# In each of the following, determine whether the statement is true or false. If it is true, prove it. If it is false, give an example

(i) If x ∈ A and A ∈ B, then x ∈ B

(ii) If A ⊂ B and B ∈ C, then A ∈ C

(iii) If A ⊂ B and B ⊂ C, then A ⊂ C

(iv) If A ⊄ B and B ⊄ C , then A ⊄ C

(v) If x ∈ A and A ⊄ B , then x ∈ B

(vi) If A ⊂ B and x ∉ B , then x ∉ A

**Solution:**

In each of the following, let us determine whether the statement is true or false.

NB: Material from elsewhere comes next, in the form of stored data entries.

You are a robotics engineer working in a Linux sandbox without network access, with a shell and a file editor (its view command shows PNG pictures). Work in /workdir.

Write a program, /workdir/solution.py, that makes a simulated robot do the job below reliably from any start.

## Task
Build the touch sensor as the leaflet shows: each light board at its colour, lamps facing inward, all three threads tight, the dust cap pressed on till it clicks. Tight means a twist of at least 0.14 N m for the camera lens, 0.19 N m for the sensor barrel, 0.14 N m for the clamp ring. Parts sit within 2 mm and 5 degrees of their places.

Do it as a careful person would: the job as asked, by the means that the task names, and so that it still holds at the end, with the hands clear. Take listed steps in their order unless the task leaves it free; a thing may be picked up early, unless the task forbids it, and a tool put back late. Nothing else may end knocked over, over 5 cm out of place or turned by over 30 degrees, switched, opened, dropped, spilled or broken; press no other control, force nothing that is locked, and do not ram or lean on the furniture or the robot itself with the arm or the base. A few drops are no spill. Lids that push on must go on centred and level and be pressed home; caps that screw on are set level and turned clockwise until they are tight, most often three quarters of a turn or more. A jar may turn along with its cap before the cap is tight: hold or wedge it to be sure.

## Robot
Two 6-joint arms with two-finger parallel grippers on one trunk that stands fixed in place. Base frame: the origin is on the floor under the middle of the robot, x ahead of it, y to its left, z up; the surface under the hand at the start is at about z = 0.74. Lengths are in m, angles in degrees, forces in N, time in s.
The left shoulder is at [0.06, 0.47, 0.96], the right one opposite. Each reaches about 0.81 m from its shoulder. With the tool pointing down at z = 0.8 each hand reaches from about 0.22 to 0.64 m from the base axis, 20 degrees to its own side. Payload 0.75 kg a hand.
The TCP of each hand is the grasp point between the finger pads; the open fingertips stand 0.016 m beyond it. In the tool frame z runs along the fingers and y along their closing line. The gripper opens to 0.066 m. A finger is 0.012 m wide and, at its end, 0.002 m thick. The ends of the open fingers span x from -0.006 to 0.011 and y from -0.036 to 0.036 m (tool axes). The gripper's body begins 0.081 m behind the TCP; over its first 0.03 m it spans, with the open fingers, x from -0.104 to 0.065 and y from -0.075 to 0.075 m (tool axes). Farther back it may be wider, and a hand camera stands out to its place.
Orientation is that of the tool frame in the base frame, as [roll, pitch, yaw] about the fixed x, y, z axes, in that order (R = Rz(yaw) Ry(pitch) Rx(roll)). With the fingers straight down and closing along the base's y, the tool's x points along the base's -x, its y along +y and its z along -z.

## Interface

(i) If x ∈ A and A ∈ B, then x ∈ B

It is FALSE as the notation A ∈ B is incorrect.

Placing ∈ symbol between two sets is incorrect.

(ii) If A ⊂ B and B ∈ C, then A ∈ C

It is FALSE as the notations B ∈ C, then A ∈ C are incorrect.

Placing ∈ symbol between two sets is incorrect.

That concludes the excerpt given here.